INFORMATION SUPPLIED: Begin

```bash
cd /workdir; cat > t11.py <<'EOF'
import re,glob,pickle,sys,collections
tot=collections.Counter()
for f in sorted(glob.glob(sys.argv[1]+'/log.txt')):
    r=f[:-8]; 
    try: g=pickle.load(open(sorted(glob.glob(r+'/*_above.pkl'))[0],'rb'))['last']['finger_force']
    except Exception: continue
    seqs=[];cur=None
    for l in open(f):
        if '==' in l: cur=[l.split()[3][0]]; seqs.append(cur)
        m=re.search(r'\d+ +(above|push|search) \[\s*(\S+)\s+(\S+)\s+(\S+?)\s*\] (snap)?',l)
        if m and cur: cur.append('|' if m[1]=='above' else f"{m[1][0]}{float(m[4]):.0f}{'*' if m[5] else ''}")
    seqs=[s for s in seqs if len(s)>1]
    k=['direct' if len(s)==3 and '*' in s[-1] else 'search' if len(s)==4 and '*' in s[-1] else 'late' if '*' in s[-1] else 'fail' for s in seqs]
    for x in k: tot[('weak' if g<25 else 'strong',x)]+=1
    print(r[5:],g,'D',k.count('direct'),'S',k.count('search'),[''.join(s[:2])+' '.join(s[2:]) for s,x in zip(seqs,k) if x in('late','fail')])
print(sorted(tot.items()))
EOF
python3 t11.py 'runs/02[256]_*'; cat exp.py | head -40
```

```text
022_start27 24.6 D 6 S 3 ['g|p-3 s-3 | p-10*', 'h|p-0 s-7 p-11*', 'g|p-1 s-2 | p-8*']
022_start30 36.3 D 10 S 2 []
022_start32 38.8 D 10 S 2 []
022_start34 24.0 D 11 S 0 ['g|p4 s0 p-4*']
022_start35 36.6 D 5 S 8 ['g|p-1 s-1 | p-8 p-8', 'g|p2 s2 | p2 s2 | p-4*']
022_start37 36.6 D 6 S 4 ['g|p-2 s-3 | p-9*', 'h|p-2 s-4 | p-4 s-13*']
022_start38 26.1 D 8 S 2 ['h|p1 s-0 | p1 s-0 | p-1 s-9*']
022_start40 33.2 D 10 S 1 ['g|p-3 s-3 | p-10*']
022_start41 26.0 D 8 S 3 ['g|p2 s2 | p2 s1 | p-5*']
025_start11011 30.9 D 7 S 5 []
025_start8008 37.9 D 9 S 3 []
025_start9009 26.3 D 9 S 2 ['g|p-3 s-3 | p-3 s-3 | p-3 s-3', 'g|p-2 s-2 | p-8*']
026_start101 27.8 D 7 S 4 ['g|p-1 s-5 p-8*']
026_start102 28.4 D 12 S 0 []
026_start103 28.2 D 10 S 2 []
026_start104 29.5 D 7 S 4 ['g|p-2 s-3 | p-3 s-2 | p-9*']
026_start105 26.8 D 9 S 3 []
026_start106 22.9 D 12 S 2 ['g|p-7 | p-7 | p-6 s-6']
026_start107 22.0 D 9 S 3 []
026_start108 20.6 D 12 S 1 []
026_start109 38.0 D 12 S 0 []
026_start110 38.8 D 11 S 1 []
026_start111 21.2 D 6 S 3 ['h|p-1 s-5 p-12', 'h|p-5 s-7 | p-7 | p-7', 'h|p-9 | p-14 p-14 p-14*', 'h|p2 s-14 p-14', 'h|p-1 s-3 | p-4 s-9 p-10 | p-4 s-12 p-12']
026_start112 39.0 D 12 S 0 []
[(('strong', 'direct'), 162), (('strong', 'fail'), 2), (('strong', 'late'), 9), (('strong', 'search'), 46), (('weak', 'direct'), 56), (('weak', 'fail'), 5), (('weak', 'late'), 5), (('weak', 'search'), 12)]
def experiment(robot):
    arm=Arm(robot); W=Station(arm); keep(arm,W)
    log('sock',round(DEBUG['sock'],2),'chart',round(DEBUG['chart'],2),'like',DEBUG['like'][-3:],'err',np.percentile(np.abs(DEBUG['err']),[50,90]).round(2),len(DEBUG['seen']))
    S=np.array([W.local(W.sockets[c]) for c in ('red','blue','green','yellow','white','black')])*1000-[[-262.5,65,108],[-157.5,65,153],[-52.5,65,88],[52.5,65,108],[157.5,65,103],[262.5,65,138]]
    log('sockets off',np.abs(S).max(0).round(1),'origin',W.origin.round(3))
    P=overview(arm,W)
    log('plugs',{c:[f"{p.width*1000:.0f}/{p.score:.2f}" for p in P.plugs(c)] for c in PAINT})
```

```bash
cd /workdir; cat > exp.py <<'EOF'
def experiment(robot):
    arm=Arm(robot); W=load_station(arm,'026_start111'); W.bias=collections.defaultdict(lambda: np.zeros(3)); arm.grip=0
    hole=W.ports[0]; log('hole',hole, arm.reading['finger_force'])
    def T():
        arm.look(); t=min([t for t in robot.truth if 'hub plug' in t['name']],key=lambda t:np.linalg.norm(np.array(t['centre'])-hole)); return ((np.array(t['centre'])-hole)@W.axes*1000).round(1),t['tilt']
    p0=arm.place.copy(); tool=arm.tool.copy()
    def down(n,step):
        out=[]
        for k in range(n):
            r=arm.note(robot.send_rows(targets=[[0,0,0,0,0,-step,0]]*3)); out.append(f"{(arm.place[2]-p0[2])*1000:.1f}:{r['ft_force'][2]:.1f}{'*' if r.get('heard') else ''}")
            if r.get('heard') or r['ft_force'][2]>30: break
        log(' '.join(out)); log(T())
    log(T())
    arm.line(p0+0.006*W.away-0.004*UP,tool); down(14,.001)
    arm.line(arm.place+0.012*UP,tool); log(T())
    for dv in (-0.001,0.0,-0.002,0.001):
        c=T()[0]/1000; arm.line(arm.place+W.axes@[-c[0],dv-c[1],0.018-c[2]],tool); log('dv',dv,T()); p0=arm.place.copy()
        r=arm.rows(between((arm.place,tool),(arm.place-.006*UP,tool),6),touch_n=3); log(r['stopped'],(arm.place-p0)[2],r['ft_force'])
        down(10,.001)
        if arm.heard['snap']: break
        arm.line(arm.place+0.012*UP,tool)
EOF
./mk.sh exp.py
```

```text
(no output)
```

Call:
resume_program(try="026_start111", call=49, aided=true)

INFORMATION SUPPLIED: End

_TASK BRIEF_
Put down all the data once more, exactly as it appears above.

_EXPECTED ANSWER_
```bash
cd /workdir; cat > t11.py <<'EOF'
import re,glob,pickle,sys,collections
tot=collections.Counter()
for f in sorted(glob.glob(sys.argv[1]+'/log.txt')):
    r=f[:-8]; 
    try: g=pickle.load(open(sorted(glob.glob(r+'/*_above.pkl'))[0],'rb'))['last']['finger_force']
    except Exception: continue
    seqs=[];cur=None
    for l in open(f):
        if '==' in l: cur=[l.split()[3][0]]; seqs.append(cur)
        m=re.search(r'\d+ +(above|push|search) \[\s*(\S+)\s+(\S+)\s+(\S+?)\s*\] (snap)?',l)
        if m and cur: cur.append('|' if m[1]=='above' else f"{m[1][0]}{float(m[4]):.0f}{'*' if m[5] else ''}")
    seqs=[s for s in seqs if len(s)>1]
    k=['direct' if len(s)==3 and '*' in s[-1] else 'search' if len(s)==4 and '*' in s[-1] else 'late' if '*' in s[-1] else 'fail' for s in seqs]
    for x in k: tot[('weak' if g<25 else 'strong',x)]+=1
    print(r[5:],g,'D',k.count('direct'),'S',k.count('search'),[''.join(s[:2])+' '.join(s[2:]) for s,x in zip(seqs,k) if x in('late','fail')])
print(sorted(tot.items()))
EOF
python3 t11.py 'runs/02[256]_*'; cat exp.py | head -40
```

```text
022_start27 24.6 D 6 S 3 ['g|p-3 s-3 | p-10*', 'h|p-0 s-7 p-11*', 'g|p-1 s-2 | p-8*']
022_start30 36.3 D 10 S 2 []
022_start32 38.8 D 10 S 2 []
022_start34 24.0 D 11 S 0 ['g|p4 s0 p-4*']
022_start35 36.6 D 5 S 8 ['g|p-1 s-1 | p-8 p-8', 'g|p2 s2 | p2 s2 | p-4*']
022_start37 36.6 D 6 S 4 ['g|p-2 s-3 | p-9*', 'h|p-2 s-4 | p-4 s-13*']
022_start38 26.1 D 8 S 2 ['h|p1 s-0 | p1 s-0 | p-1 s-9*']
022_start40 33.2 D 10 S 1 ['g|p-3 s-3 | p-10*']
022_start41 26.0 D 8 S 3 ['g|p2 s2 | p2 s1 | p-5*']
025_start11011 30.9 D 7 S 5 []
025_start8008 37.9 D 9 S 3 []
025_start9009 26.3 D 9 S 2 ['g|p-3 s-3 | p-3 s-3 | p-3 s-3', 'g|p-2 s-2 | p-8*']
026_start101 27.8 D 7 S 4 ['g|p-1 s-5 p-8*']
026_start102 28.4 D 12 S 0 []
026_start103 28.2 D 10 S 2 []
026_start104 29.5 D 7 S 4 ['g|p-2 s-3 | p-3 s-2 | p-9*']
026_start105 26.8 D 9 S 3 []
026_start106 22.9 D 12 S 2 ['g|p-7 | p-7 | p-6 s-6']
026_start107 22.0 D 9 S 3 []
026_start108 20.6 D 12 S 1 []
026_start109 38.0 D 12 S 0 []
026_start110 38.8 D 11 S 1 []
026_start111 21.2 D 6 S 3 ['h|p-1 s-5 p-12', 'h|p-5 s-7 | p-7 | p-7', 'h|p-9 | p-14 p-14 p-14*', 'h|p2 s-14 p-14', 'h|p-1 s-3 | p-4 s-9 p-10 | p-4 s-12 p-12']
026_start112 39.0 D 12 S 0 []
[(('strong', 'direct'), 162), (('strong', 'fail'), 2), (('strong', 'late'), 9), (('strong', 'search'), 46), (('weak', 'direct'), 56), (('weak', 'fail'), 5), (('weak', 'late'), 5), (('weak', 'search'), 12)]
def experiment(robot):
    arm=Arm(robot); W=Station(arm); keep(arm,W)
    log('sock',round(DEBUG['sock'],2),'chart',round(DEBUG['chart'],2),'like',DEBUG['like'][-3:],'err',np.percentile(np.abs(DEBUG['err']),[50,90]).round(2),len(DEBUG['seen']))
    S=np.array([W.local(W.sockets[c]) for c in ('red','blue','green','yellow','white','black')])*1000-[[-262.5,65,108],[-157.5,65,153],[-52.5,65,88],[52.5,65,108],[157.5,65,103],[262.5,65,138]]
    log('sockets off',np.abs(S).max(0).round(1),'origin',W.origin.round(3))
    P=overview(arm,W)
    log('plugs',{c:[f"{p.width*1000:.0f}/{p.score:.2f}" for p in P.plugs(c)] for c in PAINT})
```

```bash
cd /workdir; cat > exp.py <<'EOF'
def experiment(robot):
    arm=Arm(robot); W=load_station(arm,'026_start111'); W.bias=collections.defaultdict(lambda: np.zeros(3)); arm.grip=0
    hole=W.ports[0]; log('hole',hole, arm.reading['finger_force'])
    def T():
        arm.look(); t=min([t for t in robot.truth if 'hub plug' in t['name']],key=lambda t:np.linalg.norm(np.array(t['centre'])-hole)); return ((np.array(t['centre'])-hole)@W.axes*1000).round(1),t['tilt']
    p0=arm.place.copy(); tool=arm.tool.copy()
    def down(n,step):
        out=[]
        for k in range(n):
            r=arm.note(robot.send_rows(targets=[[0,0,0,0,0,-step,0]]*3)); out.append(f"{(arm.place[2]-p0[2])*1000:.1f}:{r['ft_force'][2]:.1f}{'*' if r.get('heard') else ''}")
            if r.get('heard') or r['ft_force'][2]>30: break
        log(' '.join(out)); log(T())
    log(T())
    arm.line(p0+0.006*W.away-0.004*UP,tool); down(14,.001)
    arm.line(arm.place+0.012*UP,tool); log(T())
    for dv in (-0.001,0.0,-0.002,0.001):
        c=T()[0]/1000; arm.line(arm.place+W.axes@[-c[0],dv-c[1],0.018-c[2]],tool); log('dv',dv,T()); p0=arm.place.copy()
        r=arm.rows(between((arm.place,tool),(arm.place-.006*UP,tool),6),touch_n=3); log(r['stopped'],(arm.place-p0)[2],r['ft_force'])
        down(10,.001)
        if arm.heard['snap']: break
        arm.line(arm.place+0.012*UP,tool)
EOF
./mk.sh exp.py
```

```text
(no output)
```

Call:
resume_program(try="026_start111", call=49, aided=true)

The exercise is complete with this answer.